Legality of Liquidation Filing Post-CIRP Expiry: Upholding Committee of Creditors’ Commercial Wisdom and Insolvency Code Compliance
- REEDLAW

 - Oct 12
 - 4 min read
 

REEDLAW Legal News Network reports: In a pivotal ruling, the Appellate Tribunal reaffirmed that when the Corporate Insolvency Resolution Process (CIRP) period concludes without the approval of any resolution plan, the Resolution Professional possesses the statutory authority to initiate liquidation, provided the Committee of Creditors (CoC) consents to such a move. The decision underscored that the CoC’s commercial wisdom, including its abstention from voting, is beyond judicial scrutiny and remains a crucial safeguard for ensuring timely realisation and asset maximisation under the Insolvency and Bankruptcy Code, 2016.
The National Company Law Appellate Tribunal (NCLAT), New Delhi Bench, comprising Justice Rakesh Kumar Jain (Judicial Member) and Mr. Naresh Salecha (Technical Member), while adjudicating a Company Appeal and connected Interlocutory Application, held that once the CIRP period expired without an approved resolution plan, the Resolution Professional was legally entitled to file for liquidation with the consent of the Committee of Creditors. The Bench observed that the commercial wisdom of the CoC, even when certain members abstain from voting, is immune from judicial interference and must be respected to uphold the sanctity of the insolvency process and the objective of value maximisation enshrined in the Code.
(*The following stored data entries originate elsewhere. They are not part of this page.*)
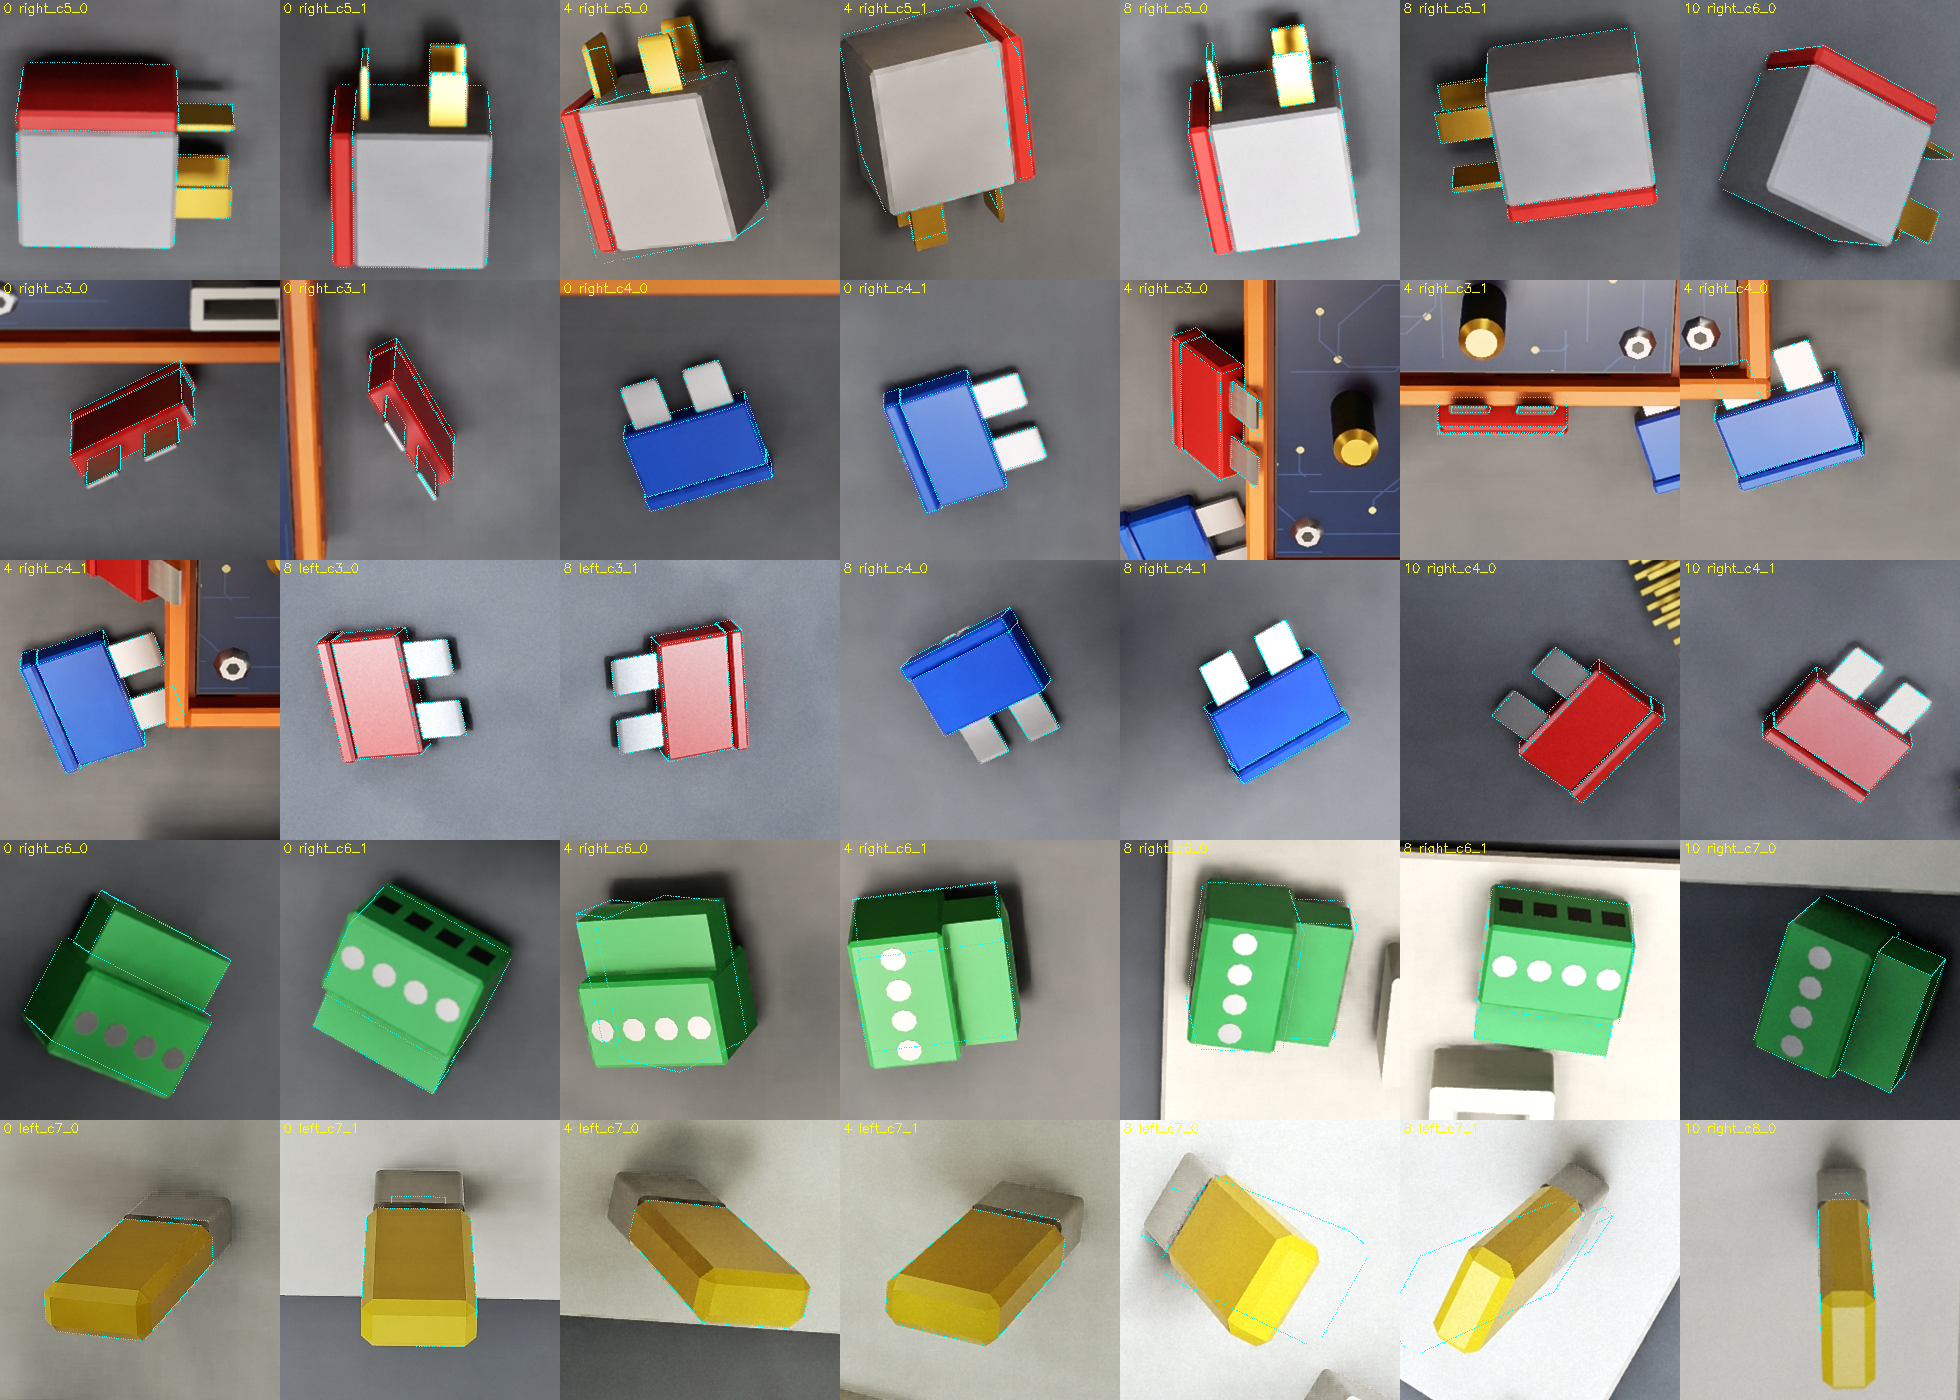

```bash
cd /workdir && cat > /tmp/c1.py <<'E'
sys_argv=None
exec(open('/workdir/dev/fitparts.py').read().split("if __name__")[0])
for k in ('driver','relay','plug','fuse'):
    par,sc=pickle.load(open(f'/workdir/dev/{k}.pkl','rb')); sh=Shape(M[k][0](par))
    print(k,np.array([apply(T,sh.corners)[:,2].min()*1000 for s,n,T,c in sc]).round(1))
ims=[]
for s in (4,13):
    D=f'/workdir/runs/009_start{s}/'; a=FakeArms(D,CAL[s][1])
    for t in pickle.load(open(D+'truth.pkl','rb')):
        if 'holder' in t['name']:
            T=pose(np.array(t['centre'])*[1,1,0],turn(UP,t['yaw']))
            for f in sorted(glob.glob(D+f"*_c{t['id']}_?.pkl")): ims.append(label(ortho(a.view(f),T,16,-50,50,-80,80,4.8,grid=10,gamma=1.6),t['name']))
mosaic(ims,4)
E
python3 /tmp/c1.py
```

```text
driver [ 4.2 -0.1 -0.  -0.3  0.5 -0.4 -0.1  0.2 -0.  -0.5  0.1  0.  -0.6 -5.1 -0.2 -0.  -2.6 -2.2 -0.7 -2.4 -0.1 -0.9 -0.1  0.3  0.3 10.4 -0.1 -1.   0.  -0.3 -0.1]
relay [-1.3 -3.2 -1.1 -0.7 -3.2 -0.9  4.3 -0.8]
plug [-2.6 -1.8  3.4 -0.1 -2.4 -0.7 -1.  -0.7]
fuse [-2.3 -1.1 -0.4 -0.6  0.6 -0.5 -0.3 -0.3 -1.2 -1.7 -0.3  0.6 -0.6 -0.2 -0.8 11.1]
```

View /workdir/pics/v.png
The appeal was filed by the Unsuccessful Resolution Applicant challenging the order of the National Company Law Tribunal (NCLT), Ahmedabad Bench, which allowed the Resolution Professional’s (RP) application under Section 33(2) of the Insolvency and Bankruptcy Code, 2016, for the liquidation of the Corporate Debtor. The Financial Creditor had initiated insolvency proceedings through a Section 7 application, resulting in the constitution of the Committee of Creditors (CoC) consisting solely of a single financial creditor with 100% voting rights. The RP published invitations for expression of interest from prospective resolution applicants (PRAs), including the Appellant, who submitted multiple resolution plans with increasing financial proposals. However, the CoC abstained from voting on all resolution plans, neither approving nor rejecting any, resulting in the RP filing for liquidation.
The RP’s application for liquidation was sanctioned after the Corporate Insolvency Resolution Process (CIRP) period expired without an approved resolution plan. The CoC, exercising commercial wisdom, abstained from voting on the resolution plans. The Appellant contended that abstention did not constitute rejection and that the CoC misused the liquidation mechanism merely as a debt recovery tool, ignoring viable resolution plans for revival. Despite this, the Tribunal found that the sole member of the CoC had validly exercised its commercial wisdom by abstaining, which cannot be questioned by the Appellant.
Further, it was held that the RP was entitled to file an application for liquidation after the expiry of the CIRP period. The CoC had consented to the filing and to the proposed liquidator’s nomination. The e-auction conducted thereafter sold the Corporate Debtor as a going concern at a significantly higher price than the Appellant’s highest proposal. The Court noted that the CoC had maximised the value of the Corporate Debtor within the statutory time frame. Consequently, the appeal was dismissed on the basis that the Appellant was not an aggrieved person under Section 61 of the Code, and no illegality was found in the liquidation order.
The judgment affirmed that once the CIRP expires without an approved resolution plan, the RP is mandated to initiate liquidation under Section 33(1), subject to the CoC’s consent, which here was obtained. The commercial wisdom of the CoC, even if exercised through abstention, stands protected from judicial interference. The order of liquidation and subsequent sale was consistent with the objectives of the Code to ensure timely resolution or liquidation where revival fails, safeguarding stakeholder interests and asset maximisation.
This decision underscores the primacy of the CoC’s commercial wisdom, the procedural correctness of liquidation initiation after CIRP expiry, and the limited scope for challenging CoC decisions on resolution plan approvals or rejections, particularly where no alternative resolution is forthcoming.
Mr. Pradeep Kumar, Ms. Shipra and Mr. Gaurav Garg, Advocates, represented the Appellant.
Mr. Sunil Fernandes, Sr. Advocate, Mr. Chitranshul A. Sinha, Ms. Pallavi, Mr. Shivam Shorewala, Ms. Rakshita Bhargava, Ms. Rajshree Chaudhary, and Ms. Diksha Dadu, Advocates, appeared for the Respondent No. 1.
Mr. Deepayan Mandal, Mr. Naman Varma, Mr. Mridul Bansal, Advocates, appeared for the Respondent No. 2.
Mr. Apar Gupta and Mr. Naman Kumar, Advocates, appeared for the Respondent No. 3.
Mr. Navin Pahwa, Sr. Advocate, Mr. Himanshu Satija and Mr. Harsh Saxena, Advocates, appeared for Respondent No. 4 to 7.